Intragenic IGF2 methylation correlates with expression
To determine if IGF2 expression levels are associated with intragenic methylation of IGF2 at this region, we analyzed 35 primary serous epithelial OVCA specimens using quantitative radiolabeled bisulfite sequencing. We found highly variable methylation at the region adjacent to and within the IGF2 intron 3 consensus CTCF binding motif. Methylation of two CpGs, including one within the core binding motif, was higher in 18 OVCAs with elevated IGF2 expression versus 10 with low expression (average 68.2% versus 38.5%; p < 0.0001) (Figure 2A). We also examined the relationship between expression and methylation in a panel of tissues from a 108 day human female conceptus, and found that most tissues with higher methylation also had higher IGF2 expression (gut, liver, umbilical cord, brain, pancreas and heart versus thymus, decidua, placenta, spleen, muscle, and kidney; p = 0.03 for t test between these groups; data presented in Figure 2B is by individual tissue for clarity).
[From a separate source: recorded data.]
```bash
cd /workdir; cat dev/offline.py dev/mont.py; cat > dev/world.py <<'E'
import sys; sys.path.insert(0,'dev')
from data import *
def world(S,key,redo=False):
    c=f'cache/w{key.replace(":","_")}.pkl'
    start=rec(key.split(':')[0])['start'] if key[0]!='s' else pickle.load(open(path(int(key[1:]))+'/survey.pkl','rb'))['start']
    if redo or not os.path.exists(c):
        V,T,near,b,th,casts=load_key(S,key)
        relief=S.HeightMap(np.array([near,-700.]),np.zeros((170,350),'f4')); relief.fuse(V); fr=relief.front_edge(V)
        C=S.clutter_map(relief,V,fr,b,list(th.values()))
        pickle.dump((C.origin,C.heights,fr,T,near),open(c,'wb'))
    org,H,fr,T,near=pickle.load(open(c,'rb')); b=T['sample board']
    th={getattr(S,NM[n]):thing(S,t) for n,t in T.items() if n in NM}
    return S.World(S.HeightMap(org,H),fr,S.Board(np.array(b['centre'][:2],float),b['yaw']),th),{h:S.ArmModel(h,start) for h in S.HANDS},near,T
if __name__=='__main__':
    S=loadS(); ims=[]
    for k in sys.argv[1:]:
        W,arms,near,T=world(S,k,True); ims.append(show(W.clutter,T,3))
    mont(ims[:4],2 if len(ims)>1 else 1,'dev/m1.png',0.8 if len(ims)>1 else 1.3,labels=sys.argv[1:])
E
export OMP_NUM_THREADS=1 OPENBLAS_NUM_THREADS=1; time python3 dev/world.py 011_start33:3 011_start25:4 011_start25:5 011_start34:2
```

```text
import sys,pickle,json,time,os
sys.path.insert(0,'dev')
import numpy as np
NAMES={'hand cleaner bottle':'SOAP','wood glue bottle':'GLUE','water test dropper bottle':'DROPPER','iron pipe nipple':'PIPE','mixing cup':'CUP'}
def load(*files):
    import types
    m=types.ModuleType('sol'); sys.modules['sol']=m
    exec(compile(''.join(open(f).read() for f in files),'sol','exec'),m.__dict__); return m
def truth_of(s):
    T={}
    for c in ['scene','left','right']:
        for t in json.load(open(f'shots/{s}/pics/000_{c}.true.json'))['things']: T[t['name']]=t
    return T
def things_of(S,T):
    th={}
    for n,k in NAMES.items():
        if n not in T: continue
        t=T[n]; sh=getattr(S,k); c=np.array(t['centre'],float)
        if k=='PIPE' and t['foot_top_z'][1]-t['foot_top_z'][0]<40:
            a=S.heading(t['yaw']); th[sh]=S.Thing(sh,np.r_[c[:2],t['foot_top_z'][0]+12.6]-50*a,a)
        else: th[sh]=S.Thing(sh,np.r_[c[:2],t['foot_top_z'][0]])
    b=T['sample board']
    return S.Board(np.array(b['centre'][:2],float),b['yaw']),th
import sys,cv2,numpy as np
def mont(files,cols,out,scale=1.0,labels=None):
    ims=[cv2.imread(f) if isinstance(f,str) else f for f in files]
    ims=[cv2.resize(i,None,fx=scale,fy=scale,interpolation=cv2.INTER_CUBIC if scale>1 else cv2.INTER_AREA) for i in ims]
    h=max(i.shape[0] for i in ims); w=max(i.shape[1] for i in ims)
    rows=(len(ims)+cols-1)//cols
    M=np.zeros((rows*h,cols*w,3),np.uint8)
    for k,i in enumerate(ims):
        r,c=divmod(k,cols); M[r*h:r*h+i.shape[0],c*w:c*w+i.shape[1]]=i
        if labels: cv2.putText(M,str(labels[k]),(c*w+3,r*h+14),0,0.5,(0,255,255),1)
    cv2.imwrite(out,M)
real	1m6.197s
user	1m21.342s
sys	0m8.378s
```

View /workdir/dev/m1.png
These results support that the methylation status of these intronic CpG dinucleotides is positively associated with IGF2 expression and may therefore be involved in regulating levels of IGF2.
Germline methylation
The CpG dinucleotides within the CTCF binding motifs of the IGF2/H19 ICR are methylated on the paternal chromosome and this methylation profile is established during gametogenesis. Because the ICR and intron 3 CpGs are located greater than 100 kb apart (Figure 1), we analyzed the IGF2 intron 3 CpG sites in 16 independent human spermatozoa specimens to determine if these CpGs are also methylated in sperm. These and subsequent analyses were performed by bisulfite pyrosequencing after validating the linear performance of the assay using defined mixtures of fully methylated and unmethylated DNAs (input versus measured methylation R2 = 0.99; Figure 3). We found that the intron 3 CpG sites exhibited high levels of methylation in sperm from all 16 individuals (Figure 4A; results from replicate measures shown). However, comparison of the two intron 3 CpGs revealed significant differences in methylation levels despite being located just 13 bp apart (CpG 1: mean 93.2%, SD = 1.7%; CpG 2: 79.7%, SD = 1.4%; paired t test p < 0.0001). Human fetal liver tissue run in parallel was 58.9 and 44.0% methylated at these CpG sites, respectively.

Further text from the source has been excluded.